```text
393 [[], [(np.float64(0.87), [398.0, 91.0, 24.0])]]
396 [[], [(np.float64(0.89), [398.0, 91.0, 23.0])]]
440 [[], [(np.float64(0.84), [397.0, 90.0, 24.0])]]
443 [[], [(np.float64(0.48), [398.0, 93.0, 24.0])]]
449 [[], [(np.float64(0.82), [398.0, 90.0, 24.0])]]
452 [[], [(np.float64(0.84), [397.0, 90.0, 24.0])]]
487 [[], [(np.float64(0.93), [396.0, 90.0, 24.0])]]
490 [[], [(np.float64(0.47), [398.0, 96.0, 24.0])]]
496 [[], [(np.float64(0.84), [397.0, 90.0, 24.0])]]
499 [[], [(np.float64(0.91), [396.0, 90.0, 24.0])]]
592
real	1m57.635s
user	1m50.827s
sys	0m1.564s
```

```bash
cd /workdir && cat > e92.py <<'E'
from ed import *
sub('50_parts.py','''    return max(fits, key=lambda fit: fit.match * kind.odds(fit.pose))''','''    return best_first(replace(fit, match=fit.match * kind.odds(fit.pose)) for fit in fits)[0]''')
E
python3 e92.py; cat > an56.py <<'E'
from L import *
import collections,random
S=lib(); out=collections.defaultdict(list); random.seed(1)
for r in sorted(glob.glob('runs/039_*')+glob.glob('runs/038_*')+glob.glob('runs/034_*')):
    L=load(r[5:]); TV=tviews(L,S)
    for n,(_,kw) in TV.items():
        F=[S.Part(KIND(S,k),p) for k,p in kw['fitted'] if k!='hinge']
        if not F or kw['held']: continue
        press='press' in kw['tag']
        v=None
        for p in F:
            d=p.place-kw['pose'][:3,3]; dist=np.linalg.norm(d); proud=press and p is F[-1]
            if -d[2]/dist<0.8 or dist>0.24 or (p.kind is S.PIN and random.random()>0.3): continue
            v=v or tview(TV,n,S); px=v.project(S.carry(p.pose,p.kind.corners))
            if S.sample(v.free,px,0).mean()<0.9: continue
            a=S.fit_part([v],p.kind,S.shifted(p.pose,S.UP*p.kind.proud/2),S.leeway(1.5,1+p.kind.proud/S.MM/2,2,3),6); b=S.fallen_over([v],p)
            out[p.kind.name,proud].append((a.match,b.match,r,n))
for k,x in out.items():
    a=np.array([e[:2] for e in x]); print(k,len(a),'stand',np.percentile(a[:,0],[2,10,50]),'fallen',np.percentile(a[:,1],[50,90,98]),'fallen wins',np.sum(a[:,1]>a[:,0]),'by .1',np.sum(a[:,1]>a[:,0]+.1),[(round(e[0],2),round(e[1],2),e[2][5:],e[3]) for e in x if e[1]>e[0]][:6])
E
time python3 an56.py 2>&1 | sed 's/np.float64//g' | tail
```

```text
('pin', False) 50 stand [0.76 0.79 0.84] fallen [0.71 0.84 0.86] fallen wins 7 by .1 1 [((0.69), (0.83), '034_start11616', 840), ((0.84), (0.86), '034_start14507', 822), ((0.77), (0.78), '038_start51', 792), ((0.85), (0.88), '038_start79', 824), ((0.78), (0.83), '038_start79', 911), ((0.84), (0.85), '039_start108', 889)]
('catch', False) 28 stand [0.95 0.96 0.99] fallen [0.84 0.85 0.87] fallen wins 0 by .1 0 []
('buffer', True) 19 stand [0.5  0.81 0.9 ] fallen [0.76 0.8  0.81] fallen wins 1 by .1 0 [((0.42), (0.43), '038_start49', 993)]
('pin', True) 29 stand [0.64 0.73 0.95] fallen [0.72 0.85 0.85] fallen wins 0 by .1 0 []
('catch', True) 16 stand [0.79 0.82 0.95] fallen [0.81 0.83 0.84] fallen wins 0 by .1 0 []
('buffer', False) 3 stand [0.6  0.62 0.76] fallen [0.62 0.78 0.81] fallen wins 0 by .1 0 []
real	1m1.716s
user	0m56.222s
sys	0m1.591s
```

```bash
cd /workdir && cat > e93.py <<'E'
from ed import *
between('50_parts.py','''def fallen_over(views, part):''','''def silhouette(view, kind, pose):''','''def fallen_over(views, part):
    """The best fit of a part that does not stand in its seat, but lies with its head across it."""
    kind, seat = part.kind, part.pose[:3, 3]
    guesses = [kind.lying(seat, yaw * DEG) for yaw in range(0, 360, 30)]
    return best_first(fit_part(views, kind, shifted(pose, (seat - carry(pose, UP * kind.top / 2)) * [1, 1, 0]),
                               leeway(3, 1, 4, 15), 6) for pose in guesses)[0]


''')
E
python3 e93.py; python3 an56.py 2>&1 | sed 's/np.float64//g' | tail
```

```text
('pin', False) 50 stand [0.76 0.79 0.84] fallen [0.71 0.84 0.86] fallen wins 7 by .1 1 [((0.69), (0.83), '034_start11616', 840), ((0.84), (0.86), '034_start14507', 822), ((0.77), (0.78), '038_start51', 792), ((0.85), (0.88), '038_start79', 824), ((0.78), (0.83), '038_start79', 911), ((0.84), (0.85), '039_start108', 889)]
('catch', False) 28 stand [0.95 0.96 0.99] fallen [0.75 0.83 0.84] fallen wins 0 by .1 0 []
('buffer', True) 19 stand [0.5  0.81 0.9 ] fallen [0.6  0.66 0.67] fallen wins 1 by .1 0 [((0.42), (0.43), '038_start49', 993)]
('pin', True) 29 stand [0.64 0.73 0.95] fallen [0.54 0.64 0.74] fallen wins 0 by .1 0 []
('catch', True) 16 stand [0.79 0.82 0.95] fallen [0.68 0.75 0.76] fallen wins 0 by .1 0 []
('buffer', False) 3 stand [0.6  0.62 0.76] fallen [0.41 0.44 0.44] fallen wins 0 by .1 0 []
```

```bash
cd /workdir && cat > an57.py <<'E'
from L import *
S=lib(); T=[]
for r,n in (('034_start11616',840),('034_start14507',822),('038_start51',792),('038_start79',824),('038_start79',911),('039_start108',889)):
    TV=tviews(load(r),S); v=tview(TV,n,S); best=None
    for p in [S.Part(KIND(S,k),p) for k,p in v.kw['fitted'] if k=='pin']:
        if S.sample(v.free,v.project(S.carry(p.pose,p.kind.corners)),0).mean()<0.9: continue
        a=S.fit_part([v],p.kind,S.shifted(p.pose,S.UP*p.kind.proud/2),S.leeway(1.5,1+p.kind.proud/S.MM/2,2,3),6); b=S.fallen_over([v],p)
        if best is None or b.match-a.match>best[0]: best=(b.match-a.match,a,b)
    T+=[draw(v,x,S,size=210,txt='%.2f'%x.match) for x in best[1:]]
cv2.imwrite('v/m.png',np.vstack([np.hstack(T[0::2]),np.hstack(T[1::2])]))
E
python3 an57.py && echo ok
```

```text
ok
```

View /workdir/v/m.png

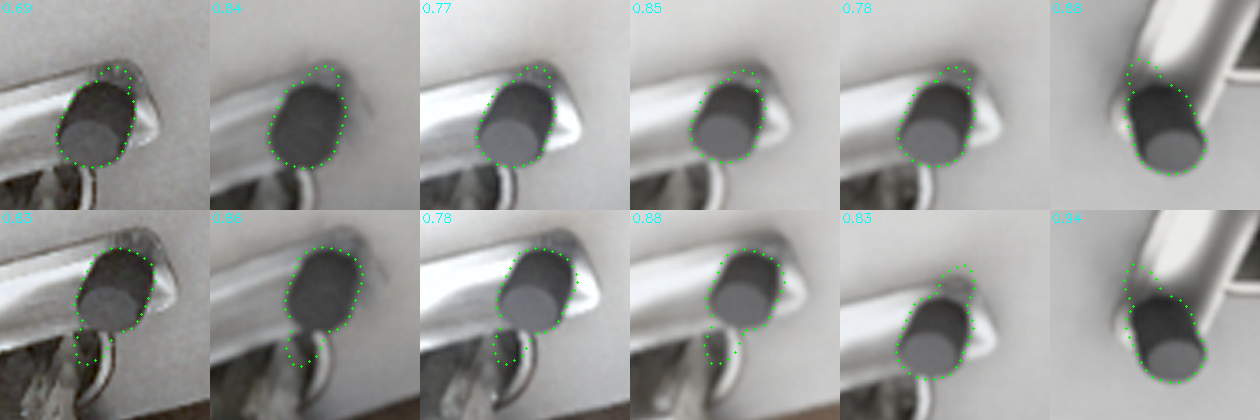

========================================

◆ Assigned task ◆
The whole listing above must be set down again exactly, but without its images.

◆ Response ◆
```text
393 [[], [(np.float64(0.87), [398.0, 91.0, 24.0])]]
396 [[], [(np.float64(0.89), [398.0, 91.0, 23.0])]]
440 [[], [(np.float64(0.84), [397.0, 90.0, 24.0])]]
443 [[], [(np.float64(0.48), [398.0, 93.0, 24.0])]]
449 [[], [(np.float64(0.82), [398.0, 90.0, 24.0])]]
452 [[], [(np.float64(0.84), [397.0, 90.0, 24.0])]]
487 [[], [(np.float64(0.93), [396.0, 90.0, 24.0])]]
490 [[], [(np.float64(0.47), [398.0, 96.0, 24.0])]]
496 [[], [(np.float64(0.84), [397.0, 90.0, 24.0])]]
499 [[], [(np.float64(0.91), [396.0, 90.0, 24.0])]]
592
real	1m57.635s
user	1m50.827s
sys	0m1.564s
```

```bash
cd /workdir && cat > e92.py <<'E'
from ed import *
sub('50_parts.py','''    return max(fits, key=lambda fit: fit.match * kind.odds(fit.pose))''','''    return best_first(replace(fit, match=fit.match * kind.odds(fit.pose)) for fit in fits)[0]''')
E
python3 e92.py; cat > an56.py <<'E'
from L import *
import collections,random
S=lib(); out=collections.defaultdict(list); random.seed(1)
for r in sorted(glob.glob('runs/039_*')+glob.glob('runs/038_*')+glob.glob('runs/034_*')):
    L=load(r[5:]); TV=tviews(L,S)
    for n,(_,kw) in TV.items():
        F=[S.Part(KIND(S,k),p) for k,p in kw['fitted'] if k!='hinge']
        if not F or kw['held']: continue
        press='press' in kw['tag']
        v=None
        for p in F:
            d=p.place-kw['pose'][:3,3]; dist=np.linalg.norm(d); proud=press and p is F[-1]
            if -d[2]/dist<0.8 or dist>0.24 or (p.kind is S.PIN and random.random()>0.3): continue
            v=v or tview(TV,n,S); px=v.project(S.carry(p.pose,p.kind.corners))
            if S.sample(v.free,px,0).mean()<0.9: continue
            a=S.fit_part([v],p.kind,S.shifted(p.pose,S.UP*p.kind.proud/2),S.leeway(1.5,1+p.kind.proud/S.MM/2,2,3),6); b=S.fallen_over([v],p)
            out[p.kind.name,proud].append((a.match,b.match,r,n))
for k,x in out.items():
    a=np.array([e[:2] for e in x]); print(k,len(a),'stand',np.percentile(a[:,0],[2,10,50]),'fallen',np.percentile(a[:,1],[50,90,98]),'fallen wins',np.sum(a[:,1]>a[:,0]),'by .1',np.sum(a[:,1]>a[:,0]+.1),[(round(e[0],2),round(e[1],2),e[2][5:],e[3]) for e in x if e[1]>e[0]][:6])
E
time python3 an56.py 2>&1 | sed 's/np.float64//g' | tail
```

```text
('pin', False) 50 stand [0.76 0.79 0.84] fallen [0.71 0.84 0.86] fallen wins 7 by .1 1 [((0.69), (0.83), '034_start11616', 840), ((0.84), (0.86), '034_start14507', 822), ((0.77), (0.78), '038_start51', 792), ((0.85), (0.88), '038_start79', 824), ((0.78), (0.83), '038_start79', 911), ((0.84), (0.85), '039_start108', 889)]
('catch', False) 28 stand [0.95 0.96 0.99] fallen [0.84 0.85 0.87] fallen wins 0 by .1 0 []
('buffer', True) 19 stand [0.5  0.81 0.9 ] fallen [0.76 0.8  0.81] fallen wins 1 by .1 0 [((0.42), (0.43), '038_start49', 993)]
('pin', True) 29 stand [0.64 0.73 0.95] fallen [0.72 0.85 0.85] fallen wins 0 by .1 0 []
('catch', True) 16 stand [0.79 0.82 0.95] fallen [0.81 0.83 0.84] fallen wins 0 by .1 0 []
('buffer', False) 3 stand [0.6  0.62 0.76] fallen [0.62 0.78 0.81] fallen wins 0 by .1 0 []
real	1m1.716s
user	0m56.222s
sys	0m1.591s
```

```bash
cd /workdir && cat > e93.py <<'E'
from ed import *
between('50_parts.py','''def fallen_over(views, part):''','''def silhouette(view, kind, pose):''','''def fallen_over(views, part):
    """The best fit of a part that does not stand in its seat, but lies with its head across it."""
    kind, seat = part.kind, part.pose[:3, 3]
    guesses = [kind.lying(seat, yaw * DEG) for yaw in range(0, 360, 30)]
    return best_first(fit_part(views, kind, shifted(pose, (seat - carry(pose, UP * kind.top / 2)) * [1, 1, 0]),
                               leeway(3, 1, 4, 15), 6) for pose in guesses)[0]


''')
E
python3 e93.py; python3 an56.py 2>&1 | sed 's/np.float64//g' | tail
```

```text
('pin', False) 50 stand [0.76 0.79 0.84] fallen [0.71 0.84 0.86] fallen wins 7 by .1 1 [((0.69), (0.83), '034_start11616', 840), ((0.84), (0.86), '034_start14507', 822), ((0.77), (0.78), '038_start51', 792), ((0.85), (0.88), '038_start79', 824), ((0.78), (0.83), '038_start79', 911), ((0.84), (0.85), '039_start108', 889)]
('catch', False) 28 stand [0.95 0.96 0.99] fallen [0.75 0.83 0.84] fallen wins 0 by .1 0 []
('buffer', True) 19 stand [0.5  0.81 0.9 ] fallen [0.6  0.66 0.67] fallen wins 1 by .1 0 [((0.42), (0.43), '038_start49', 993)]
('pin', True) 29 stand [0.64 0.73 0.95] fallen [0.54 0.64 0.74] fallen wins 0 by .1 0 []
('catch', True) 16 stand [0.79 0.82 0.95] fallen [0.68 0.75 0.76] fallen wins 0 by .1 0 []
('buffer', False) 3 stand [0.6  0.62 0.76] fallen [0.41 0.44 0.44] fallen wins 0 by .1 0 []
```

```bash
cd /workdir && cat > an57.py <<'E'
from L import *
S=lib(); T=[]
for r,n in (('034_start11616',840),('034_start14507',822),('038_start51',792),('038_start79',824),('038_start79',911),('039_start108',889)):
    TV=tviews(load(r),S); v=tview(TV,n,S); best=None
    for p in [S.Part(KIND(S,k),p) for k,p in v.kw['fitted'] if k=='pin']:
        if S.sample(v.free,v.project(S.carry(p.pose,p.kind.corners)),0).mean()<0.9: continue
        a=S.fit_part([v],p.kind,S.shifted(p.pose,S.UP*p.kind.proud/2),S.leeway(1.5,1+p.kind.proud/S.MM/2,2,3),6); b=S.fallen_over([v],p)
        if best is None or b.match-a.match>best[0]: best=(b.match-a.match,a,b)
    T+=[draw(v,x,S,size=210,txt='%.2f'%x.match) for x in best[1:]]
cv2.imwrite('v/m.png',np.vstack([np.hstack(T[0::2]),np.hstack(T[1::2])]))
E
python3 an57.py && echo ok
```

```text
ok
```

View /workdir/v/m.png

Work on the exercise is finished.